Chroniques

par laurent bergnach

Le vase de parfums
opéra de Suzanne Giraud

Théâtre de la Ville, Paris
- 27 octobre 2004
Olivier Py signe le livret et la mise en scène d'un opéra de Suzanne Giraud
© alain fonteray

Cette nuit n’est pas une nuit comme les autres ; c’est celle du Vendredi Saint. Le Christ est au tombeau et Marie-Madeleine au chevet de sa sœur Marthe mourante. Pour souligner la particularité du moment, l’opéra en treize scènes s’ouvre sur un prélude instrumental mis en espace : de petits groupes de musiciens se déplacent autour du public, dans les escaliers, en fond de salle, chacun prenant la place du précédent. Un accord tenu de trompettes claironnantes finit par nous jeter dans l’arène, tandis que les musiciens regagnent les trois galeries reliées par des échelles, visibles en surplomb de la scène. Celle-ci comporte un mur et un sol de planches sombres, un lit métallique, un lavabo, un miroir. Durant une heure et demie, nous vivrons l’espoir et les refus d’une femme, semblable en cela aux grandes héroïnes de théâtre, mais avec la certitude cette fois, pour elle et pour nous, que la récompense est au bout de l’épreuve – « je t’aimais et tu es venu, je t’aimerai et tu me reviendras ». Marie-Madeleine quitte la scène pour courir au tombeau ; elle est la première à revoir le Christ vivant.

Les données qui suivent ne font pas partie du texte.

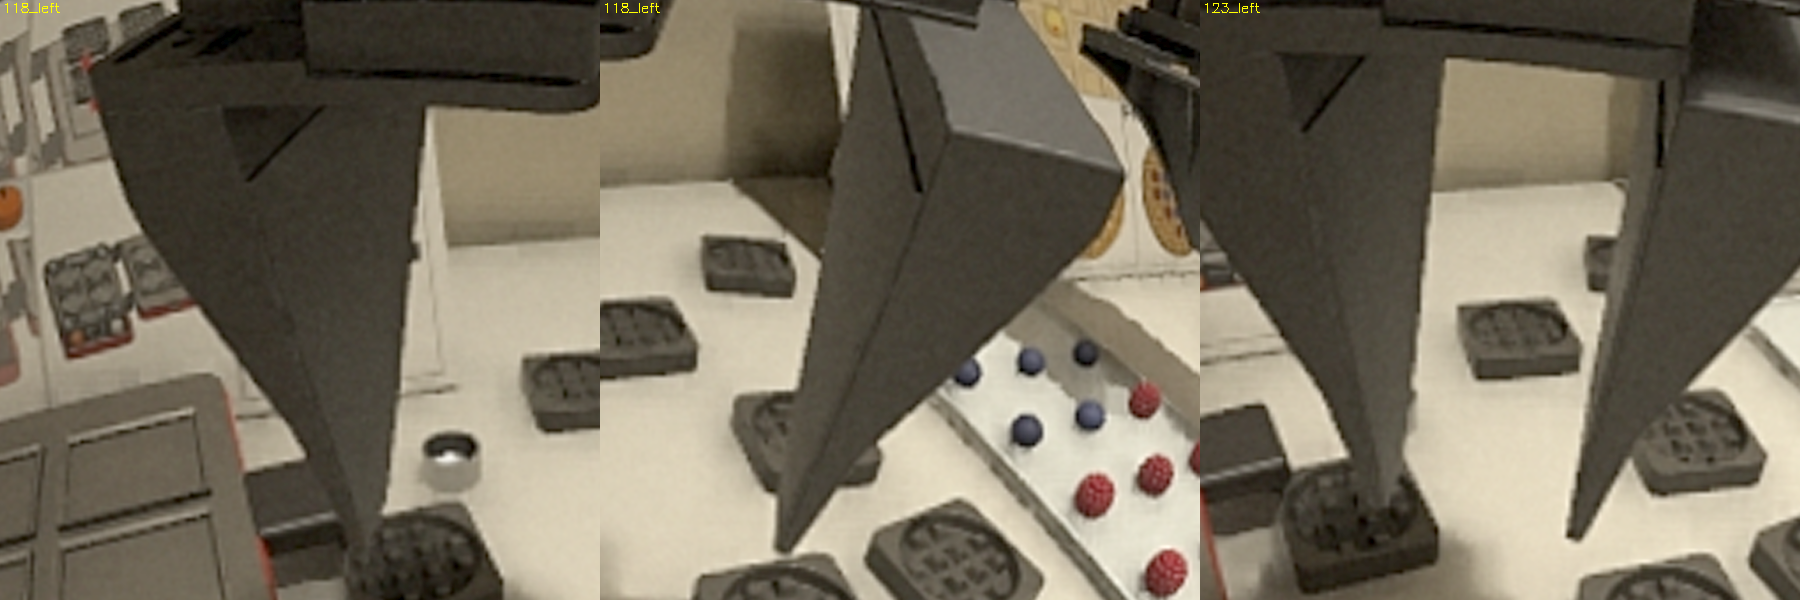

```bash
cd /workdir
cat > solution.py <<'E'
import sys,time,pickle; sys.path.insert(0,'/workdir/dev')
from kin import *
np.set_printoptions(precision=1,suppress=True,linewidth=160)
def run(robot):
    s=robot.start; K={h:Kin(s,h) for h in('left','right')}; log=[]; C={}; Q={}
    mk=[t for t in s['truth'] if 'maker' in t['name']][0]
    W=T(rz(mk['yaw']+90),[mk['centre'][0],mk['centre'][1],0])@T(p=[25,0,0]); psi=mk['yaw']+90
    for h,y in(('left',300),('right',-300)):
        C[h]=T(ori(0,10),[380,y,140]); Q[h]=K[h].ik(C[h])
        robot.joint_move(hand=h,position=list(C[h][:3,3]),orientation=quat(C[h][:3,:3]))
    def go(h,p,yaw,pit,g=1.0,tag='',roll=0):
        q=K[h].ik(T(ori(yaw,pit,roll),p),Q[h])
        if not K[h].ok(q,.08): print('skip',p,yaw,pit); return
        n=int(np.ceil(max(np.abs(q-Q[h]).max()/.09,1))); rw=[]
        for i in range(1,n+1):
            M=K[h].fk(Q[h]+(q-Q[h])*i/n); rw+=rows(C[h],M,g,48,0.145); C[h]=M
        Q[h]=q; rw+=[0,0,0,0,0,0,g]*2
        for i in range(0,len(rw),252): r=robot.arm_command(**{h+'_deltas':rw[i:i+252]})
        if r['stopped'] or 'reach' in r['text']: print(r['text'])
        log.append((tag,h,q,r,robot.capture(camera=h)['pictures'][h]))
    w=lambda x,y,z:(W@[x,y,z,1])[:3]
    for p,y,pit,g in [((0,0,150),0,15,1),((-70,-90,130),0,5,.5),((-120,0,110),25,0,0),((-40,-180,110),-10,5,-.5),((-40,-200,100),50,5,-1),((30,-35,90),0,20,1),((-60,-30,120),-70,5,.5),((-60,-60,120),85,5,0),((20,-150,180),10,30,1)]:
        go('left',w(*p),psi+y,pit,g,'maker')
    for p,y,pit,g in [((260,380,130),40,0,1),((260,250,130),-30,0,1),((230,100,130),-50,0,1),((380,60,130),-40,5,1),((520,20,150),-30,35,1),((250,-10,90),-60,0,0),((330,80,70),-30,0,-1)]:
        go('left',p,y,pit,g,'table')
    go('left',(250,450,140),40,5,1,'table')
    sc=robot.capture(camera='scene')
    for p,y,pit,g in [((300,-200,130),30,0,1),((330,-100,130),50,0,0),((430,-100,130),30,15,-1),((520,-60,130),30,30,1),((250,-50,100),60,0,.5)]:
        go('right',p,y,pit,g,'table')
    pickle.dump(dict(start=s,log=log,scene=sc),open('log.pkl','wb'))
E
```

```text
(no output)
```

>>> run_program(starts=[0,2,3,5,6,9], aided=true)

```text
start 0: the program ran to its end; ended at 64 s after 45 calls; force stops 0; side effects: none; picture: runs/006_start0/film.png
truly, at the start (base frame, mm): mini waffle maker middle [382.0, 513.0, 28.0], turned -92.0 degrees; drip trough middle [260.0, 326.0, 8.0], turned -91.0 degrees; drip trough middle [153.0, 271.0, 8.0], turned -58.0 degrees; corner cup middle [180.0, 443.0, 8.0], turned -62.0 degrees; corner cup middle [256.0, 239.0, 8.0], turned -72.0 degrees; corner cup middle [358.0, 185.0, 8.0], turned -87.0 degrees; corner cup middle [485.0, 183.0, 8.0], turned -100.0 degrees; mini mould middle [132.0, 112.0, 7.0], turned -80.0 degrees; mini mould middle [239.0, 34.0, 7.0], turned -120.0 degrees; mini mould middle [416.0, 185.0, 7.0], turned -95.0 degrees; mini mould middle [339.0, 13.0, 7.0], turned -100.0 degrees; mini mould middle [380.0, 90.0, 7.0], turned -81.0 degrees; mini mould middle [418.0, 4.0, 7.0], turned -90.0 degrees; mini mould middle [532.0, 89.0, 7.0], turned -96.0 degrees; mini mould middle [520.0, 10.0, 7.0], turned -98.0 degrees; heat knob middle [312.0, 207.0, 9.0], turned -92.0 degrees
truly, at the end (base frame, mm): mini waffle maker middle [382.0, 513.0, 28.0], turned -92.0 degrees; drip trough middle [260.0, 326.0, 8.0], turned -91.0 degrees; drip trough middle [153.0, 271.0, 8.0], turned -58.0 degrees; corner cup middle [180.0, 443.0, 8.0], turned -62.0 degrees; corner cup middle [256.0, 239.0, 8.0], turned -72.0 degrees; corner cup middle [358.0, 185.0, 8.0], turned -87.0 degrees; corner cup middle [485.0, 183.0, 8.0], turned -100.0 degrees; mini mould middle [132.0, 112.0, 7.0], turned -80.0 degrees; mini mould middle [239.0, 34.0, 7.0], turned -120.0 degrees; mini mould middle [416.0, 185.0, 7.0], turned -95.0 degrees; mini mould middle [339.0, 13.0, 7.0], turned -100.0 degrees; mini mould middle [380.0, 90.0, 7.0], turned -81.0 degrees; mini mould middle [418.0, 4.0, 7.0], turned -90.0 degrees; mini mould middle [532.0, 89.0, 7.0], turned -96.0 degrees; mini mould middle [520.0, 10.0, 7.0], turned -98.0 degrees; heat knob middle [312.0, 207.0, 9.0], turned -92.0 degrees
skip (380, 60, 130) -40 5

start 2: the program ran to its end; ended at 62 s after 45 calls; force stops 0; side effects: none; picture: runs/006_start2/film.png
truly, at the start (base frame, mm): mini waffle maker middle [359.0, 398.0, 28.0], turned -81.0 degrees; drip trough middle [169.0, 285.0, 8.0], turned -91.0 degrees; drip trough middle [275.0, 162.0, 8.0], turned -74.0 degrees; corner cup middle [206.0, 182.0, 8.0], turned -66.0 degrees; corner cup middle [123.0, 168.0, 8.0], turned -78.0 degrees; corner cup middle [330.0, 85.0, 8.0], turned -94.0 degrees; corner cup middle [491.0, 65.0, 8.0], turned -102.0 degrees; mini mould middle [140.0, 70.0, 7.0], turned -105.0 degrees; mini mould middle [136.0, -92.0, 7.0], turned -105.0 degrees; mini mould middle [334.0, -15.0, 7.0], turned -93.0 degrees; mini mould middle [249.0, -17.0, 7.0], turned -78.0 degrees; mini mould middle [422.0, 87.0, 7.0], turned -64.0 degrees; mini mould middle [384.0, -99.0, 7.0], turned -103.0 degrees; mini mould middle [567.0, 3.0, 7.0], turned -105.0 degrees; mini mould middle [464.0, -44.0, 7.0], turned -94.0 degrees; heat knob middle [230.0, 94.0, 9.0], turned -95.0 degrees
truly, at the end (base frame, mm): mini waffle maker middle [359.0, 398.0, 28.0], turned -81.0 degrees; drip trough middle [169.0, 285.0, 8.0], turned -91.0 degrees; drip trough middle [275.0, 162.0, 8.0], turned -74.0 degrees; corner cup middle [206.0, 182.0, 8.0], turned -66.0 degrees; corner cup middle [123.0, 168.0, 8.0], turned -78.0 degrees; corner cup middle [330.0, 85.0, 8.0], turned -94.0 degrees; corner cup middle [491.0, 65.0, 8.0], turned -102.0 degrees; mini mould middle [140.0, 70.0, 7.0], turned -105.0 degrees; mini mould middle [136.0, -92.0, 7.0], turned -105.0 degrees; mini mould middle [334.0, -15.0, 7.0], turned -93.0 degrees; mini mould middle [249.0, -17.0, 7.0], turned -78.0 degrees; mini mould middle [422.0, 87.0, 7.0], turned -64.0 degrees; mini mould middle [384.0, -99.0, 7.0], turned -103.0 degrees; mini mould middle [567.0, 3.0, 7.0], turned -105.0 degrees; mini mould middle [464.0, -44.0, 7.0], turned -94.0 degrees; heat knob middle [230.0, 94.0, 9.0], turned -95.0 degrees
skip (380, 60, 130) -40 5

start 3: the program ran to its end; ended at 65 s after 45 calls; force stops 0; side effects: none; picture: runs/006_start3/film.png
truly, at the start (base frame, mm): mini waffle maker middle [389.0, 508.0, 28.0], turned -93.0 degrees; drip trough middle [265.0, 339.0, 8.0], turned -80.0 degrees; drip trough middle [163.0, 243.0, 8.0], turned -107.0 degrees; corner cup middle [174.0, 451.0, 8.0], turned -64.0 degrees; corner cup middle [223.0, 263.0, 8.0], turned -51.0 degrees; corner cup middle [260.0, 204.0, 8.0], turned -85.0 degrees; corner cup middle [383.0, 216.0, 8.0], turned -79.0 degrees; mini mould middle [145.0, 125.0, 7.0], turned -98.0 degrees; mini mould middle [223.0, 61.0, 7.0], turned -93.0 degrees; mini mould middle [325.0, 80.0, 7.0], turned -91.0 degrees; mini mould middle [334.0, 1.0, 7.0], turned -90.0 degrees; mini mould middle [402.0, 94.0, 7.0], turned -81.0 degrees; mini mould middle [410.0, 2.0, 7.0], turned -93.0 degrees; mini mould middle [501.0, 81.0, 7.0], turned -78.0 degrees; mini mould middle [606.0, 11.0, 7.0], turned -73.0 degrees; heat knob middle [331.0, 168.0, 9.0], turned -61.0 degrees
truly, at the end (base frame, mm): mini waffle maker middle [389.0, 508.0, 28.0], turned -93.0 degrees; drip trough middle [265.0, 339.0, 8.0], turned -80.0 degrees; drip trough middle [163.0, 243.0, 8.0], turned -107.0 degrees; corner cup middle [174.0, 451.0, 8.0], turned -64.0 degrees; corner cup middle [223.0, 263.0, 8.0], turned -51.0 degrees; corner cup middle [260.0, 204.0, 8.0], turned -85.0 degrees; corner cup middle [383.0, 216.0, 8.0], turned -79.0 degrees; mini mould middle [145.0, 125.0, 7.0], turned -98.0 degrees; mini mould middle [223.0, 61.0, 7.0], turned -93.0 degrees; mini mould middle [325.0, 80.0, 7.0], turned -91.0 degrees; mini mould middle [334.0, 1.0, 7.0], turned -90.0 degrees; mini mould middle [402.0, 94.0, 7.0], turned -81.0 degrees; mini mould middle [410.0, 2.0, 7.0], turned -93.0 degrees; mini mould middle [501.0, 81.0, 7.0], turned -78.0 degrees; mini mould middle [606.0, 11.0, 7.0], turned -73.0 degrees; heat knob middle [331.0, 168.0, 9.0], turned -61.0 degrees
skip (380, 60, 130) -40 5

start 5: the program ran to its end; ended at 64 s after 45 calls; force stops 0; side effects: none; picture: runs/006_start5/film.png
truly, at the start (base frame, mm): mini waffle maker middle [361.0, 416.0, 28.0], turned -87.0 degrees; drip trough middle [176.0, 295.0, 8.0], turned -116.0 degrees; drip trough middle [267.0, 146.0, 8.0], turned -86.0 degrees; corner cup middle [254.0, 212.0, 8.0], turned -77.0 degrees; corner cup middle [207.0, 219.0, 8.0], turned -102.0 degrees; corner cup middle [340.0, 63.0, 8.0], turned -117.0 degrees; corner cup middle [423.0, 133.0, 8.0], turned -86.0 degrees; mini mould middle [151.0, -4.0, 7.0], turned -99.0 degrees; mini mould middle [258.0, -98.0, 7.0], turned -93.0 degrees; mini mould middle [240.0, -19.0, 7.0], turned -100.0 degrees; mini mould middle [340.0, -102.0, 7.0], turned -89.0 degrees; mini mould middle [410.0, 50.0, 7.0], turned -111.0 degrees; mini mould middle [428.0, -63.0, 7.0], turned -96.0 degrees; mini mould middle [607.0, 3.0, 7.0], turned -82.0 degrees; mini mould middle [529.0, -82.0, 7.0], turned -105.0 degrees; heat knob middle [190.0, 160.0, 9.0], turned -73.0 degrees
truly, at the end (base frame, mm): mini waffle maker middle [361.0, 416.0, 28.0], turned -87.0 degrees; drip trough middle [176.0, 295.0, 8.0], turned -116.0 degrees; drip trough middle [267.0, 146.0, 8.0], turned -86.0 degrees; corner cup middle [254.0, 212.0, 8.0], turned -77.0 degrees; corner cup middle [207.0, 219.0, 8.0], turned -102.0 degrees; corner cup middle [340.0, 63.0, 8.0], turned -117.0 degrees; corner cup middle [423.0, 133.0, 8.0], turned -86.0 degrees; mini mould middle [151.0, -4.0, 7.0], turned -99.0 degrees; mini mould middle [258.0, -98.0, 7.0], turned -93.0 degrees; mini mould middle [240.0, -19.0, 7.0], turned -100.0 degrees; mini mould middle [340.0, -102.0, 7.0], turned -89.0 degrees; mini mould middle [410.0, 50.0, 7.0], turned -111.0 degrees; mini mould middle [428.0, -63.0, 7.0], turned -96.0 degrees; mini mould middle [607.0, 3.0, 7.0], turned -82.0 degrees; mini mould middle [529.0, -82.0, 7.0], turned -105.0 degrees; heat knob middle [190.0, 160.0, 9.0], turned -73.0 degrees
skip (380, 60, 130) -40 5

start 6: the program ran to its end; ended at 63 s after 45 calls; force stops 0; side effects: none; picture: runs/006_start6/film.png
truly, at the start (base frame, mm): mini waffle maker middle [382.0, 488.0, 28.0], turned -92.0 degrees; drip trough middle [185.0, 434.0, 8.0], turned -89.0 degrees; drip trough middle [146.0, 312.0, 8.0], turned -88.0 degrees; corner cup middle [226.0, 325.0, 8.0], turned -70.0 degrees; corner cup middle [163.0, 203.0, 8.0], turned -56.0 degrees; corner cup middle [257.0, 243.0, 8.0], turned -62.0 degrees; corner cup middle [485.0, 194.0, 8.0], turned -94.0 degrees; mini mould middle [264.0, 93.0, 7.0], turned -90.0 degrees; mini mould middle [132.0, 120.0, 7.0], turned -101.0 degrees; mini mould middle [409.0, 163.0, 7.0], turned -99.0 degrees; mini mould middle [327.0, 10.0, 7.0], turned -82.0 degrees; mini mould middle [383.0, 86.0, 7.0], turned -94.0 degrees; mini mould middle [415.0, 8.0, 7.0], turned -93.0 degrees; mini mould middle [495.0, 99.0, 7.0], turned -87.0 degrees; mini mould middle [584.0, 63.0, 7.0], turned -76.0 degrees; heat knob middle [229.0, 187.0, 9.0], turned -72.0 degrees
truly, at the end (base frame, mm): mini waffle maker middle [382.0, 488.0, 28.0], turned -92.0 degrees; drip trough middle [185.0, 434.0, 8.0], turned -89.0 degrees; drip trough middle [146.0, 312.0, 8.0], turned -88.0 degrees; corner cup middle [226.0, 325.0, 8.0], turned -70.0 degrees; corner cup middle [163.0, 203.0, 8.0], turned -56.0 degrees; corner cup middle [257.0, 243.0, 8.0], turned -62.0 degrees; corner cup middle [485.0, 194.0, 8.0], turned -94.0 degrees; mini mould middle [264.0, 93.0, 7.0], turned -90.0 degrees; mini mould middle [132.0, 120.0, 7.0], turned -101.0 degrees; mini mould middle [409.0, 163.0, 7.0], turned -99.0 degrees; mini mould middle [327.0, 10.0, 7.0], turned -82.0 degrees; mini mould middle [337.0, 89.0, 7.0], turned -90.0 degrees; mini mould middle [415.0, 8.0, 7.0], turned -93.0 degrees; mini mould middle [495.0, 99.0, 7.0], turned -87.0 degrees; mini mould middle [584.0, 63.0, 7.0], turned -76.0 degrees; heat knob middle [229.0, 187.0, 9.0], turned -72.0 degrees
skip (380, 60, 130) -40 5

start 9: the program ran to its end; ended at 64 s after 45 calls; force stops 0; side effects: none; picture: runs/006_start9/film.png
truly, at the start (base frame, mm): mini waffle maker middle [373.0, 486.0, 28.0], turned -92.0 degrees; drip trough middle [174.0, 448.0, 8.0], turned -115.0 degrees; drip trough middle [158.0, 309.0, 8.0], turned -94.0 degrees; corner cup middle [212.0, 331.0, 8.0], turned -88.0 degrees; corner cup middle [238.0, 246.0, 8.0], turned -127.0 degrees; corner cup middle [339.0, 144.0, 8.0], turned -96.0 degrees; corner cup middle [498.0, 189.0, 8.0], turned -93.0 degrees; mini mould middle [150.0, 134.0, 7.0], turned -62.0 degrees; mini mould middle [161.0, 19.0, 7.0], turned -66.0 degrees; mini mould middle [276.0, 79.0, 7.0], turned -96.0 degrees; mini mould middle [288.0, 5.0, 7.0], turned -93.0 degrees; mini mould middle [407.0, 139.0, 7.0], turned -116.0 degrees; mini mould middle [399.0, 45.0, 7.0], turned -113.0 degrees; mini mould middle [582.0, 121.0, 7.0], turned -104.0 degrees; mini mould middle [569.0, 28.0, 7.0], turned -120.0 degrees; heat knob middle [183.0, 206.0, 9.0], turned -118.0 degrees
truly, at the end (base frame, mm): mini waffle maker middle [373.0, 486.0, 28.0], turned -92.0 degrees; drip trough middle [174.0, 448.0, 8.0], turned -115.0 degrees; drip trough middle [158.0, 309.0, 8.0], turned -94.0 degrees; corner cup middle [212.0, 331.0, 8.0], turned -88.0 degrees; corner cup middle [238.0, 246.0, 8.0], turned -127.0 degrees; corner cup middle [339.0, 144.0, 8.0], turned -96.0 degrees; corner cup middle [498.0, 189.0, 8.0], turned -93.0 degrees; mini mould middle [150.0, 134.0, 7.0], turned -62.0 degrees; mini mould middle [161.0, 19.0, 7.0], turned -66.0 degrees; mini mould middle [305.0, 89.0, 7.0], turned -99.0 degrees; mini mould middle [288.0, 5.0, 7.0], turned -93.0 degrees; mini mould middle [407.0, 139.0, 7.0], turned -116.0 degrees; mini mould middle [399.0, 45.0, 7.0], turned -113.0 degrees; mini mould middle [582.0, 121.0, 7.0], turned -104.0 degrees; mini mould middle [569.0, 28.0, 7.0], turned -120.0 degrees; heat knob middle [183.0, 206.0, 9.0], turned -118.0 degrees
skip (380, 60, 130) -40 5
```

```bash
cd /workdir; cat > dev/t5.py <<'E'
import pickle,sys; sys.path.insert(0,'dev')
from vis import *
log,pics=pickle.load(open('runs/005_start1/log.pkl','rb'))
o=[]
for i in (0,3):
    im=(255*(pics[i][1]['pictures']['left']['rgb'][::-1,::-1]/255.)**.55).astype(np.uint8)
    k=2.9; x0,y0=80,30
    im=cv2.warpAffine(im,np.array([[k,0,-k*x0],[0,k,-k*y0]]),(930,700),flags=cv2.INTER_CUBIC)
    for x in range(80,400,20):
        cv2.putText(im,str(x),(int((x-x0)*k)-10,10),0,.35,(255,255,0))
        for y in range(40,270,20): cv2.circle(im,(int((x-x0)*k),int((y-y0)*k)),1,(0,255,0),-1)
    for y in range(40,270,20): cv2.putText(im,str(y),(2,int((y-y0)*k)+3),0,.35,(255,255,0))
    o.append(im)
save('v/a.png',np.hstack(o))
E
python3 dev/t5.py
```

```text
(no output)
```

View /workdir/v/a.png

Autour de Sandrine Sutter, un petit monde évolue entre ombre et lumière. Jean-Paul Bonnevalle est un Ange protecteur, voix de contre-ténor comme un double inversé de cette Femme libre au timbre grave et terrestre. Sébastien Lagrave, l’Homme du Siècle, est un tentateur qui cherche à semer le doute dans les esprits confiants. En arrachant des planches du sol, ce Lucifer de rouge grimé met à nu un monde souterrain duquel tirer ce Mendiant qu’il paye pour chanter sa triste condition. La basse Stephan Imboden s’exécute, à la fois preuve vivante que la pauvreté sera toujours de ce monde et allégorie – homme démuni qu’il est – de la misère dans laquelle tombe l’être dénué de foi, l’homme sans amour. Mary Saint-Palais, enfin, est La Mourante, soprano dont les aigus sollicités nous révèlent les tourments d’une âme à l’agonie, lointaine réminiscence de la Grande Prieure de Bernanos.

Bravo à chacun pour le chant, la diction et la crédibilité apportée à son personnage, donnant vie à des duos équilibrés ou au trio des hommes qui incarne l’Esprit, à la fin de l’œuvre. Félicitons également l’Ensemble Orchestral Contemporain, sous la direction de son créateur Daniel Kawka, qui connaît bien le répertoire d’aujourd’hui et le domaine de l’opéra.

Travail de quatorze mois, la partition réclame un instrumentarium calqué sur celui de Händel pour le Messie, soit deux hautbois, deux bassons, deux trompettes, un percussionniste, un orgue positif (symboliquement présent au centre des trois étages) et douze cordes. Très familière de ces dernières, Suzanne Giraud leur offre une place de choix pour le lyrisme qu’elle entend servir. Si elle utilise les ressources baroques d’un tel ensemble d’instruments (la basse continue, le contrepoint, le recitativo cantando), elle revendique la contemporanéité de sa musique (harmonie en micro-intervalles), ni décorative, ni fin en soi, qui se doit de faire un avec le texte.

« J’ai constaté à quel point le livret pouvait gâter tout un opéra, confie Suzanne Giraud au magazine Musica Falsa. Pour Le vase de parfums, je me suis attachée à aller à la rencontre d’un auteur ». Olivier Py fut choisi, « homme de théâtre accompli, un torrent d’écriture et de poésie, ancien étudiant en théologie, et complètement hanté par ce personnage » comme l’était la compositrice à l’origine du synopsis sur cette compagne du Christ.

Avant de signer une mise en scène efficace, Py livre un texte sec et concis, idéal pour la mise en musique – d’autant qu’il avait pour consigne d’éviter les mots de plus de trois syllabes… La mort, le doute, la parole, le sang, le commerce, la musique sont au cœur du propos, posant des questions sans jamais forcer le mystère à se révéler. Et l’amour, bien sûr, qui parcourt tout l’opéra, tend à se répandre et cherche à envahir, à l’image d’un treizième apôtre qui s’empresse de porter la bonne parole, comme il le fit ce soir.